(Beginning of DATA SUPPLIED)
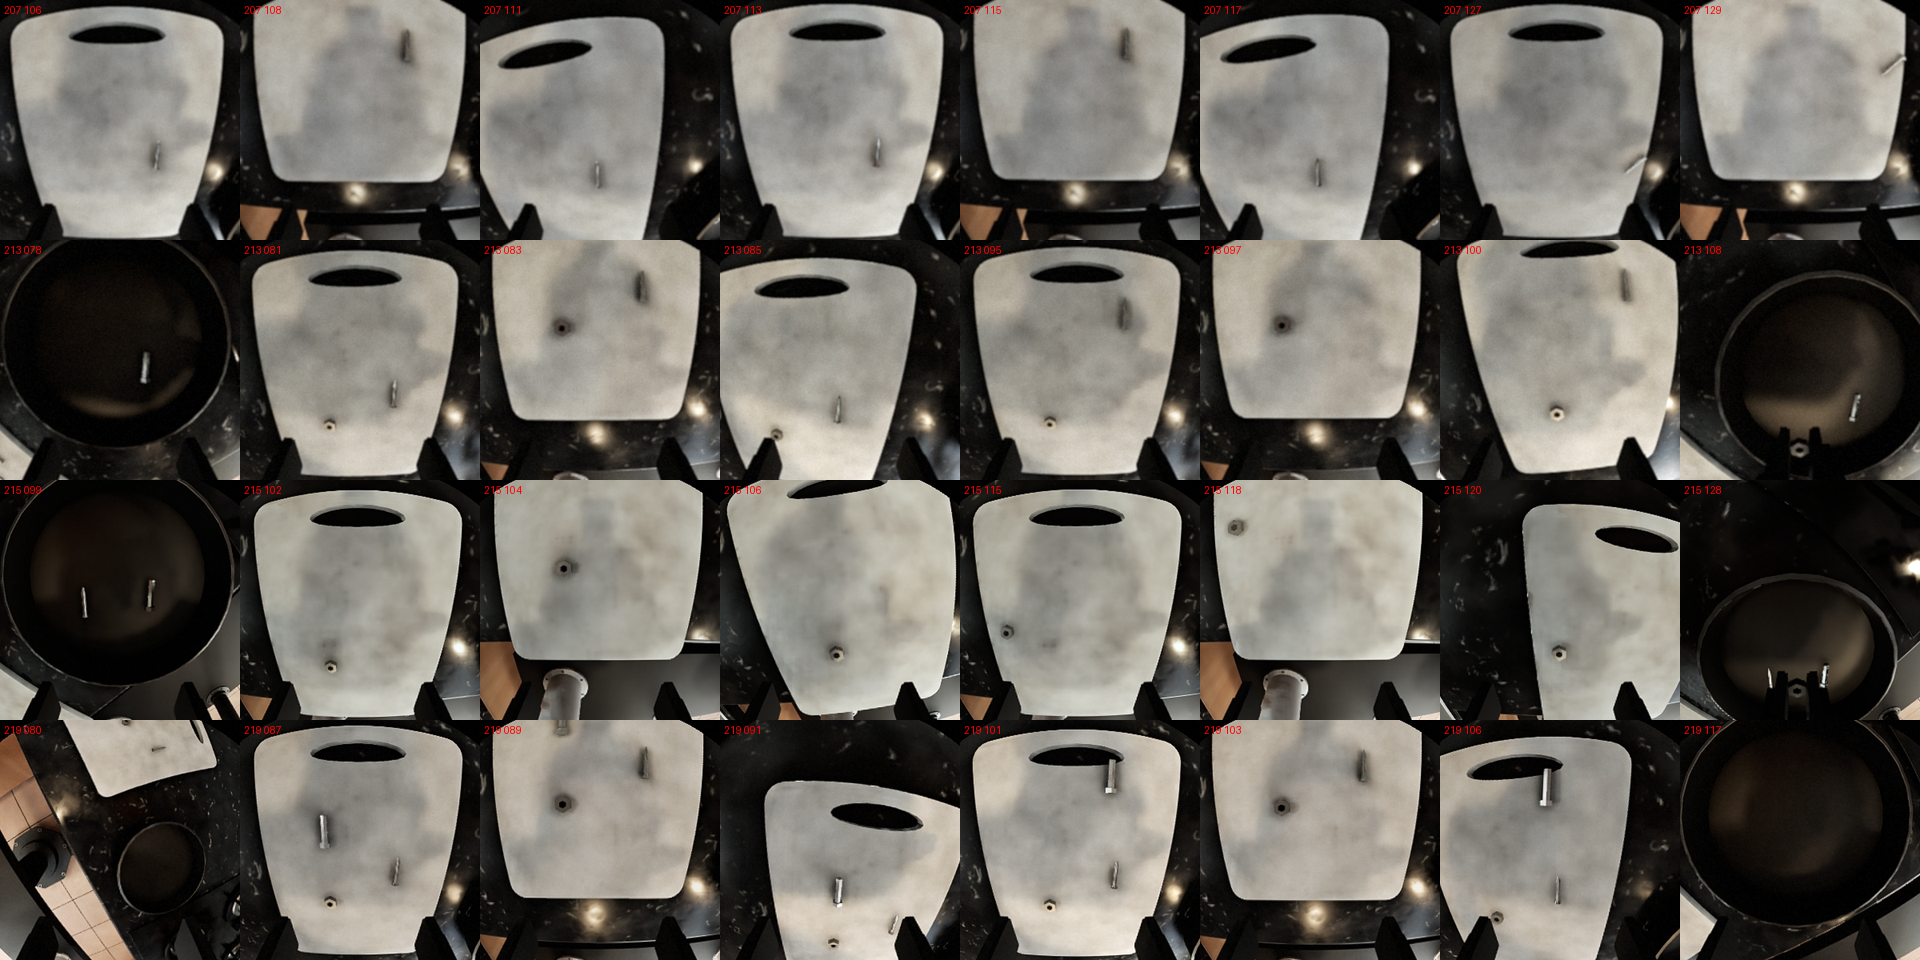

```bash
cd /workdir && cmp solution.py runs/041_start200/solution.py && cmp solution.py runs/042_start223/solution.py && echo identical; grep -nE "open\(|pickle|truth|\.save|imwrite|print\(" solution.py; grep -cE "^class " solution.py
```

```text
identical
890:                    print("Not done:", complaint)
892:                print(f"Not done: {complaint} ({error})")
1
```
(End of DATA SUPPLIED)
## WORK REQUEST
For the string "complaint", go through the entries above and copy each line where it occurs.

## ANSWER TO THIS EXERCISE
890:                    print("Not done:", complaint)
892:                print(f"Not done: {complaint} ({error})")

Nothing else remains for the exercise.